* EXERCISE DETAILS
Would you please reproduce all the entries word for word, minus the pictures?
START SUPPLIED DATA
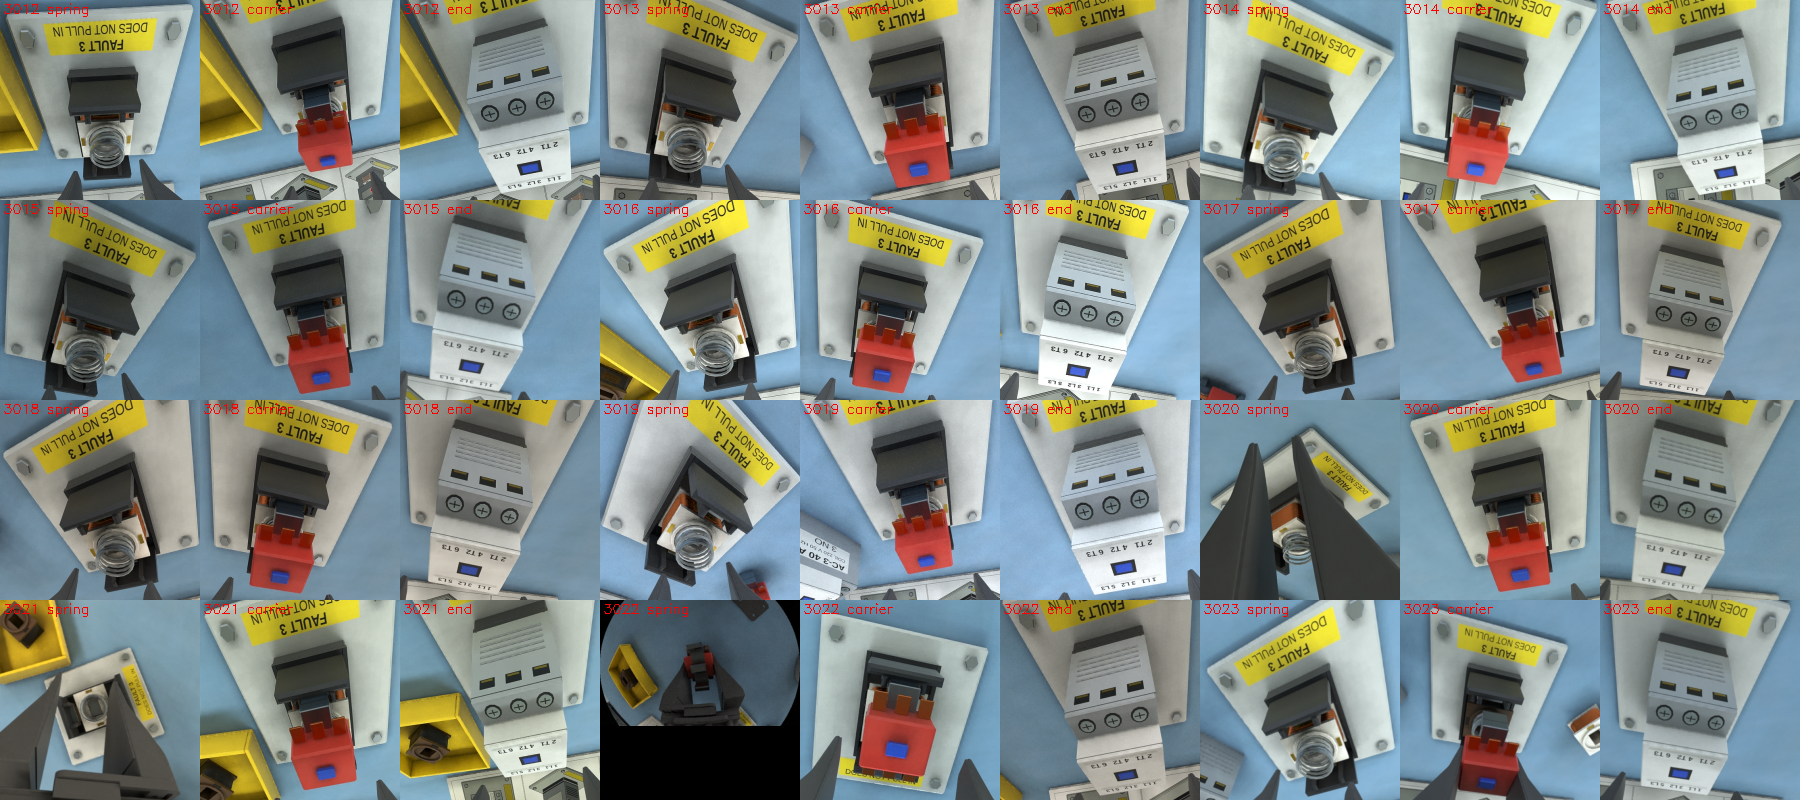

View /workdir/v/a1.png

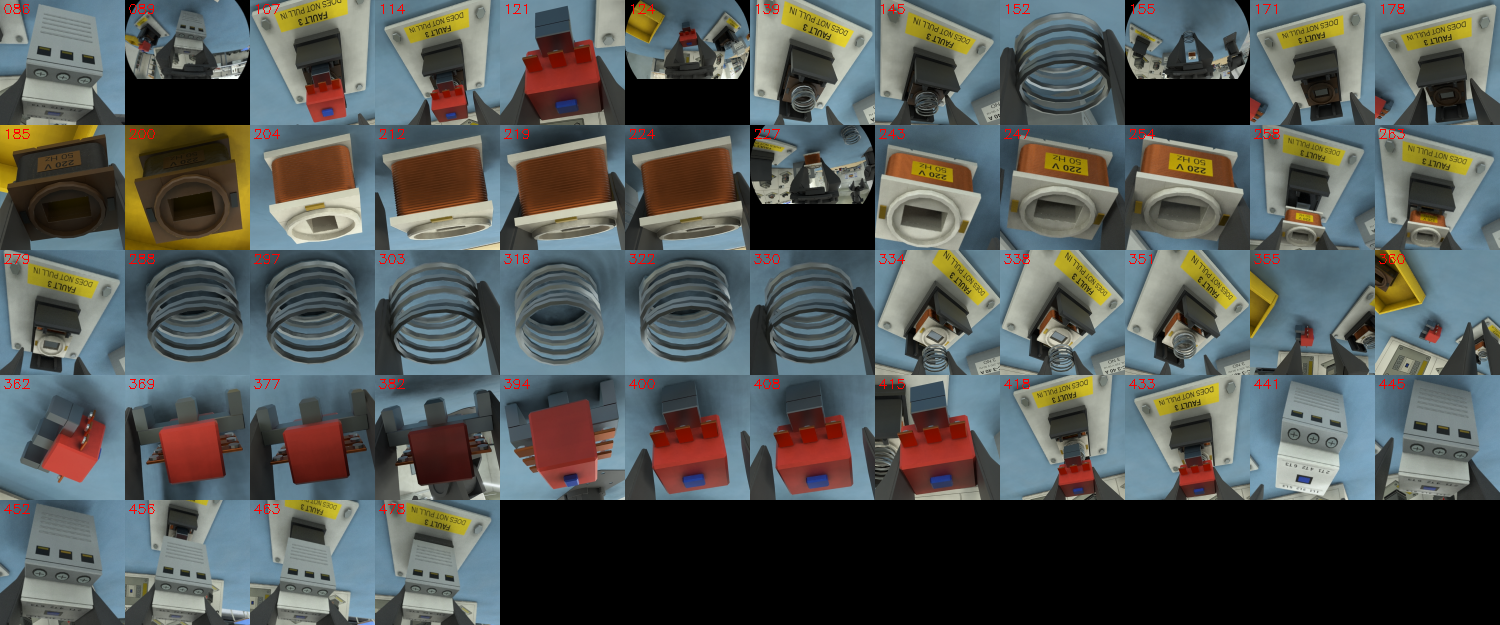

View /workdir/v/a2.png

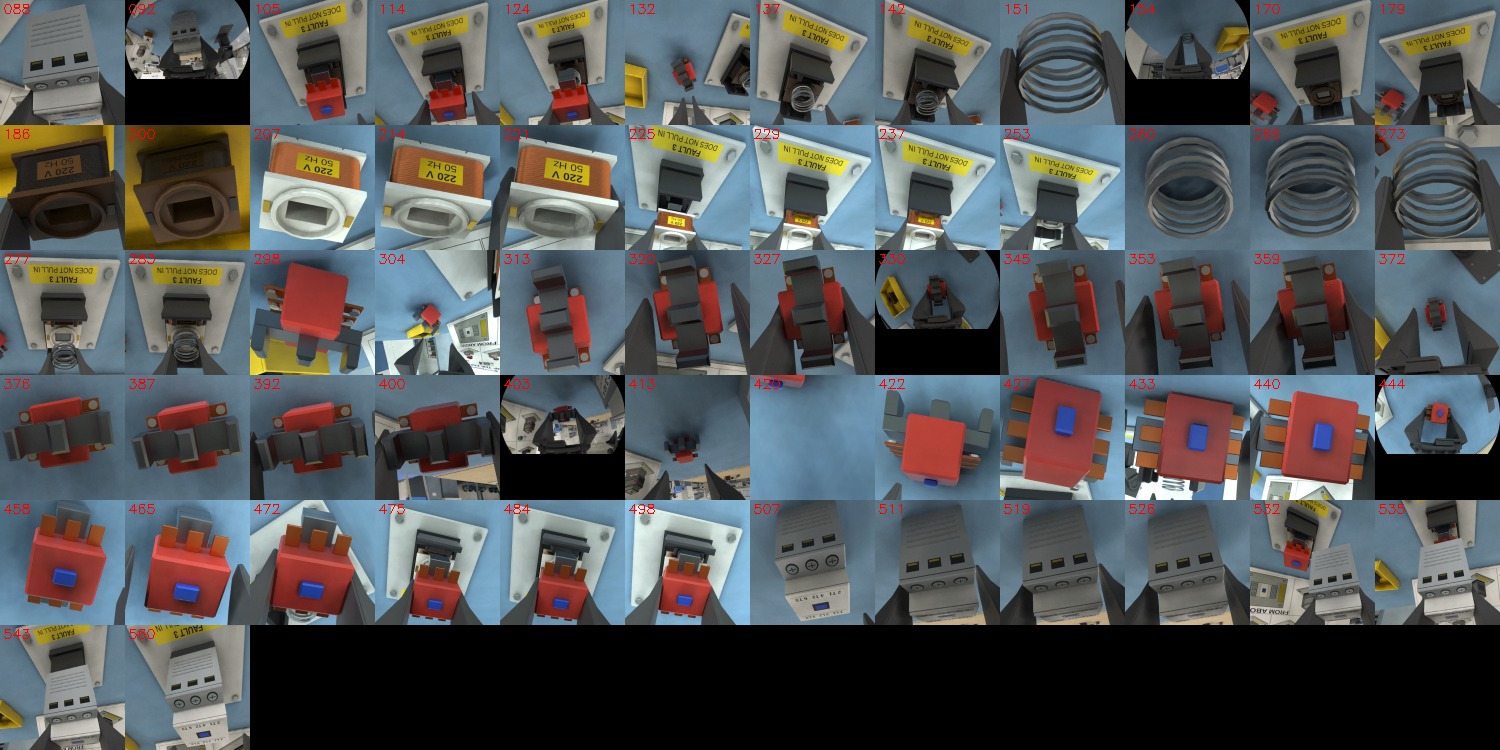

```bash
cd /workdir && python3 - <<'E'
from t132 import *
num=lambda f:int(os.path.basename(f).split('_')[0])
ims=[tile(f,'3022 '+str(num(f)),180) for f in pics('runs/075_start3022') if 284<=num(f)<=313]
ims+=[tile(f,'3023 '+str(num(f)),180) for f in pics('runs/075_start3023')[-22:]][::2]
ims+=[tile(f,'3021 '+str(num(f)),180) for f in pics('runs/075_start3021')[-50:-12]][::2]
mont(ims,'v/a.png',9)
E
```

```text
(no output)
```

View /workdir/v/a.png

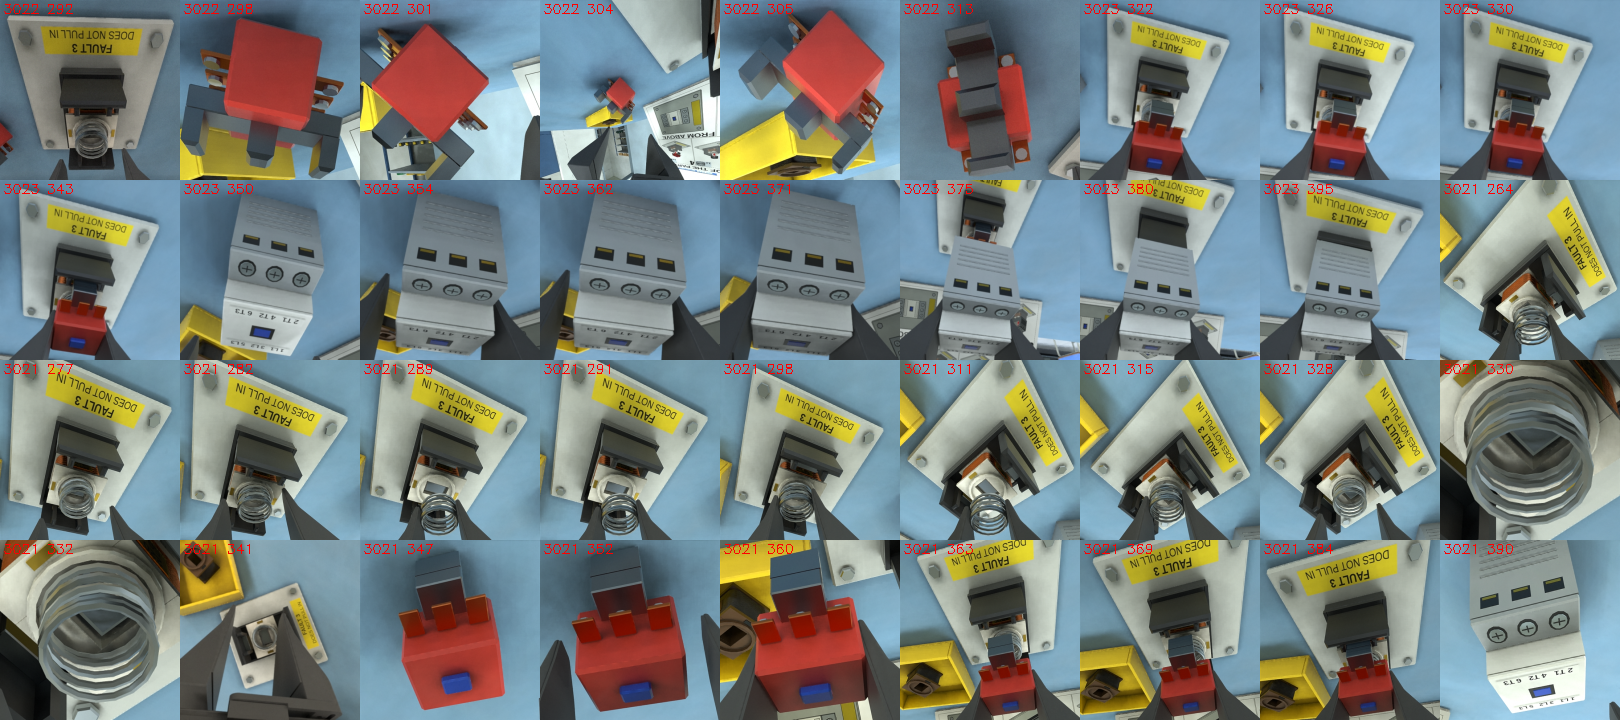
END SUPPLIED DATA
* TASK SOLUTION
View /workdir/v/a1.png


View /workdir/v/a2.png


```bash
cd /workdir && python3 - <<'E'
from t132 import *
num=lambda f:int(os.path.basename(f).split('_')[0])
ims=[tile(f,'3022 '+str(num(f)),180) for f in pics('runs/075_start3022') if 284<=num(f)<=313]
ims+=[tile(f,'3023 '+str(num(f)),180) for f in pics('runs/075_start3023')[-22:]][::2]
ims+=[tile(f,'3021 '+str(num(f)),180) for f in pics('runs/075_start3021')[-50:-12]][::2]
mont(ims,'v/a.png',9)
E
```

```text
(no output)
```

View /workdir/v/a.png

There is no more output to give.